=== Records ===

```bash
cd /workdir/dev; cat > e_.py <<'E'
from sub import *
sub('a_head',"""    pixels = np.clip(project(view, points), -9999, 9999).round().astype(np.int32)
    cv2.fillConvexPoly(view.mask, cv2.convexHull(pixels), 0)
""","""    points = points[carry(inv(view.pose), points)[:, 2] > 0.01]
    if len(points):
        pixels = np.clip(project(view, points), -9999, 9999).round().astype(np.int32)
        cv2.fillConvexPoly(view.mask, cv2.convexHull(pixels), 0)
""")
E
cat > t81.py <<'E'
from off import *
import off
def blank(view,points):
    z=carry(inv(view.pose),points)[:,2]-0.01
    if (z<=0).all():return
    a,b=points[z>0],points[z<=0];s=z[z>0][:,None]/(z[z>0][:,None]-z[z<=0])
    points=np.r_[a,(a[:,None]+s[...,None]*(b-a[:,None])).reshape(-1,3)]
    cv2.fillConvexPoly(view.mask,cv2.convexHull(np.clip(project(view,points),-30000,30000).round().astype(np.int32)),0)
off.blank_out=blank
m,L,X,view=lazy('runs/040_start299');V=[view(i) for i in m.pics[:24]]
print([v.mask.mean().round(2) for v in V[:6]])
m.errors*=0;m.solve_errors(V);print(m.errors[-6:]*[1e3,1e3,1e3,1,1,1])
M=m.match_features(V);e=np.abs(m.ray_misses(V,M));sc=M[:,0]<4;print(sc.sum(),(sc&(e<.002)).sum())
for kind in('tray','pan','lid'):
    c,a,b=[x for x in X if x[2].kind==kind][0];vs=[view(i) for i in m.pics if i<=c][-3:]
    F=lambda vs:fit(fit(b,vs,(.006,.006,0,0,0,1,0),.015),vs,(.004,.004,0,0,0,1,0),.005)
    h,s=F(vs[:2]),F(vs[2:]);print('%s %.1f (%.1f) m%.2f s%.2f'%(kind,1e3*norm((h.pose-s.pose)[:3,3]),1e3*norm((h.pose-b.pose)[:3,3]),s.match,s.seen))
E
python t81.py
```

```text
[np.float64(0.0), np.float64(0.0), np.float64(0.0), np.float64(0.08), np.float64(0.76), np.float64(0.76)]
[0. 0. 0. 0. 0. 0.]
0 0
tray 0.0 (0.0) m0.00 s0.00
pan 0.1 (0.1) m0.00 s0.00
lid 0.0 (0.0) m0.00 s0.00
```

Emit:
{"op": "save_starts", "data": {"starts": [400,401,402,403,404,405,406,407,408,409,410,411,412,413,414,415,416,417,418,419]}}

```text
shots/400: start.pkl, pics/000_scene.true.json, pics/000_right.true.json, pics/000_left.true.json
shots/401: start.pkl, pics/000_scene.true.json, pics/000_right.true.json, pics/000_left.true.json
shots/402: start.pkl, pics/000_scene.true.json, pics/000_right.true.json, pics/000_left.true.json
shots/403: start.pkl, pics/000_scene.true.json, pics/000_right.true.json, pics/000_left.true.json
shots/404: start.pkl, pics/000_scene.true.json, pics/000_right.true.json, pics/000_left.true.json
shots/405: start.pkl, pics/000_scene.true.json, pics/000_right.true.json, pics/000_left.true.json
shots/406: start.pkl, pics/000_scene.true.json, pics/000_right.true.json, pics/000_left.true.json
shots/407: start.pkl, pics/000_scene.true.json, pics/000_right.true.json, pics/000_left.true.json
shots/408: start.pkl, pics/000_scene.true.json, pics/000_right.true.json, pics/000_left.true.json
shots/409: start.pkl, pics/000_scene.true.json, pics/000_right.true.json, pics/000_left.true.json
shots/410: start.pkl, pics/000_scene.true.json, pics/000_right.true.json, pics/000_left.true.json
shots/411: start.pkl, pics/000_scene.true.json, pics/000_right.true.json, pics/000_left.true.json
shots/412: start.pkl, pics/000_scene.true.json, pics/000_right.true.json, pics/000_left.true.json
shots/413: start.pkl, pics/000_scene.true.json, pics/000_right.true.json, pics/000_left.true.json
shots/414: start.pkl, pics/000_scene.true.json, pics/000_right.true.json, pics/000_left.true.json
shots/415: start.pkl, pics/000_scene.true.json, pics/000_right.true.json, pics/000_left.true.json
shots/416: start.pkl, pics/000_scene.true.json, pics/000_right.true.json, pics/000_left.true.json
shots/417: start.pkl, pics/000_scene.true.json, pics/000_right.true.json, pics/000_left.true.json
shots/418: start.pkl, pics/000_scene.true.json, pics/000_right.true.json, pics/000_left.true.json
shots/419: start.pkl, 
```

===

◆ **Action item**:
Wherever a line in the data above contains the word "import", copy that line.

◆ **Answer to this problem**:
from sub import *
from off import *
import off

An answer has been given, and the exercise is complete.